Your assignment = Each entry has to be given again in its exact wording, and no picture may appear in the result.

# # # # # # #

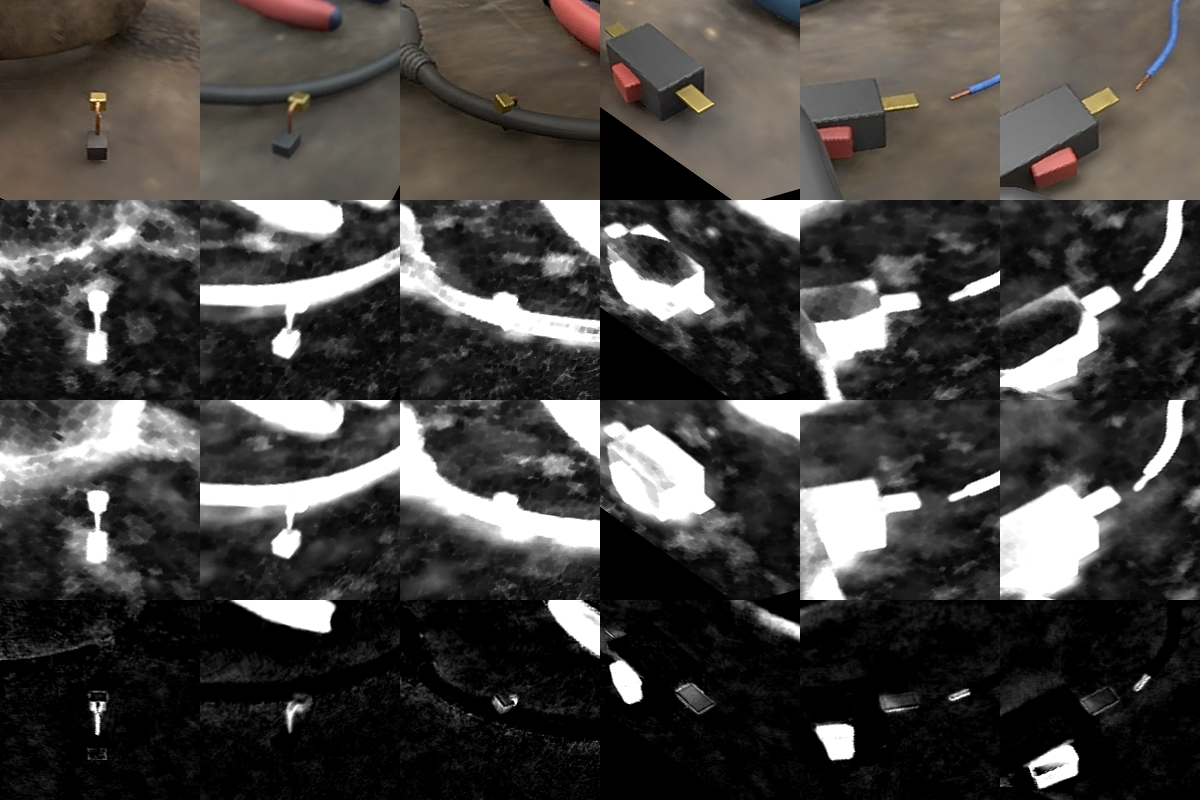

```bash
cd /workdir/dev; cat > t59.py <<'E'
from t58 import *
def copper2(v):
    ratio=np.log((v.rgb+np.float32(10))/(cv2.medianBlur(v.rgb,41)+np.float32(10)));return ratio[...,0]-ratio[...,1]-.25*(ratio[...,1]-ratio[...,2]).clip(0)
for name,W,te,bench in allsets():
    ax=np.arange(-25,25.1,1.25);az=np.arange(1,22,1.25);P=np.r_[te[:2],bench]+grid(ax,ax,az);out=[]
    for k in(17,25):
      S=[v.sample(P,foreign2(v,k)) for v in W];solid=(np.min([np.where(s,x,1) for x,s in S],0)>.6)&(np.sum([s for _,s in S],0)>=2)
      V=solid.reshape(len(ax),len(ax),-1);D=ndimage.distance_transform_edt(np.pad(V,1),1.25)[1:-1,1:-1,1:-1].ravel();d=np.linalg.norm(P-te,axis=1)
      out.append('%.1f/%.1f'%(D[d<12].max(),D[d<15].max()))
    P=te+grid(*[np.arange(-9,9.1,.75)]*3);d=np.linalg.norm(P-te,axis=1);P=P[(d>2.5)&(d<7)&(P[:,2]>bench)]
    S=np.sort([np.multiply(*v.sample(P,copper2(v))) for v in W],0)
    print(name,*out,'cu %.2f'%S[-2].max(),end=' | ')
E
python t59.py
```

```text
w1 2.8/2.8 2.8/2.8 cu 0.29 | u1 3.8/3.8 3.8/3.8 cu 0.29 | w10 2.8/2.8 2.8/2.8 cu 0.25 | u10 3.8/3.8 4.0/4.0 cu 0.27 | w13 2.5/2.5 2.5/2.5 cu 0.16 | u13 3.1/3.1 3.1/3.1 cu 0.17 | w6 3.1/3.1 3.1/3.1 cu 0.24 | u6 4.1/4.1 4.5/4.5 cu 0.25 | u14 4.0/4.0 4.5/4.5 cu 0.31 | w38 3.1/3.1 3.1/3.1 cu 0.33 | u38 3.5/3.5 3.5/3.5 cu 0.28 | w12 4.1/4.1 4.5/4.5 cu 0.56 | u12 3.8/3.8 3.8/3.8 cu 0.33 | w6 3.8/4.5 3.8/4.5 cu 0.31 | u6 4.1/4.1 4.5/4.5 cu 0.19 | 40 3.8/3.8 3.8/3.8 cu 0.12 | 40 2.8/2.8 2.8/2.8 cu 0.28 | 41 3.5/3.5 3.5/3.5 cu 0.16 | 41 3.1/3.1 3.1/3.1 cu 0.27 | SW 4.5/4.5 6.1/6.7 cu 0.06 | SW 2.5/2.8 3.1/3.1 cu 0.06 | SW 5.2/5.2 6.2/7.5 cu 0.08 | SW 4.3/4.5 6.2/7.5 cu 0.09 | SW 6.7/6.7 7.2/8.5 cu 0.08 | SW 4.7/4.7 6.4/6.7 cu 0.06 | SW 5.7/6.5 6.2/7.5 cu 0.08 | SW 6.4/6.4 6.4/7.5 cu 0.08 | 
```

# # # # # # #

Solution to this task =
```bash
cd /workdir/dev; cat > t59.py <<'E'
from t58 import *
def copper2(v):
    ratio=np.log((v.rgb+np.float32(10))/(cv2.medianBlur(v.rgb,41)+np.float32(10)));return ratio[...,0]-ratio[...,1]-.25*(ratio[...,1]-ratio[...,2]).clip(0)
for name,W,te,bench in allsets():
    ax=np.arange(-25,25.1,1.25);az=np.arange(1,22,1.25);P=np.r_[te[:2],bench]+grid(ax,ax,az);out=[]
    for k in(17,25):
      S=[v.sample(P,foreign2(v,k)) for v in W];solid=(np.min([np.where(s,x,1) for x,s in S],0)>.6)&(np.sum([s for _,s in S],0)>=2)
      V=solid.reshape(len(ax),len(ax),-1);D=ndimage.distance_transform_edt(np.pad(V,1),1.25)[1:-1,1:-1,1:-1].ravel();d=np.linalg.norm(P-te,axis=1)
      out.append('%.1f/%.1f'%(D[d<12].max(),D[d<15].max()))
    P=te+grid(*[np.arange(-9,9.1,.75)]*3);d=np.linalg.norm(P-te,axis=1);P=P[(d>2.5)&(d<7)&(P[:,2]>bench)]
    S=np.sort([np.multiply(*v.sample(P,copper2(v))) for v in W],0)
    print(name,*out,'cu %.2f'%S[-2].max(),end=' | ')
E
python t59.py
```

```text
w1 2.8/2.8 2.8/2.8 cu 0.29 | u1 3.8/3.8 3.8/3.8 cu 0.29 | w10 2.8/2.8 2.8/2.8 cu 0.25 | u10 3.8/3.8 4.0/4.0 cu 0.27 | w13 2.5/2.5 2.5/2.5 cu 0.16 | u13 3.1/3.1 3.1/3.1 cu 0.17 | w6 3.1/3.1 3.1/3.1 cu 0.24 | u6 4.1/4.1 4.5/4.5 cu 0.25 | u14 4.0/4.0 4.5/4.5 cu 0.31 | w38 3.1/3.1 3.1/3.1 cu 0.33 | u38 3.5/3.5 3.5/3.5 cu 0.28 | w12 4.1/4.1 4.5/4.5 cu 0.56 | u12 3.8/3.8 3.8/3.8 cu 0.33 | w6 3.8/4.5 3.8/4.5 cu 0.31 | u6 4.1/4.1 4.5/4.5 cu 0.19 | 40 3.8/3.8 3.8/3.8 cu 0.12 | 40 2.8/2.8 2.8/2.8 cu 0.28 | 41 3.5/3.5 3.5/3.5 cu 0.16 | 41 3.1/3.1 3.1/3.1 cu 0.27 | SW 4.5/4.5 6.1/6.7 cu 0.06 | SW 2.5/2.8 3.1/3.1 cu 0.06 | SW 5.2/5.2 6.2/7.5 cu 0.08 | SW 4.3/4.5 6.2/7.5 cu 0.09 | SW 6.7/6.7 7.2/8.5 cu 0.08 | SW 4.7/4.7 6.4/6.7 cu 0.06 | SW 5.7/6.5 6.2/7.5 cu 0.08 | SW 6.4/6.4 6.4/7.5 cu 0.08 | 
```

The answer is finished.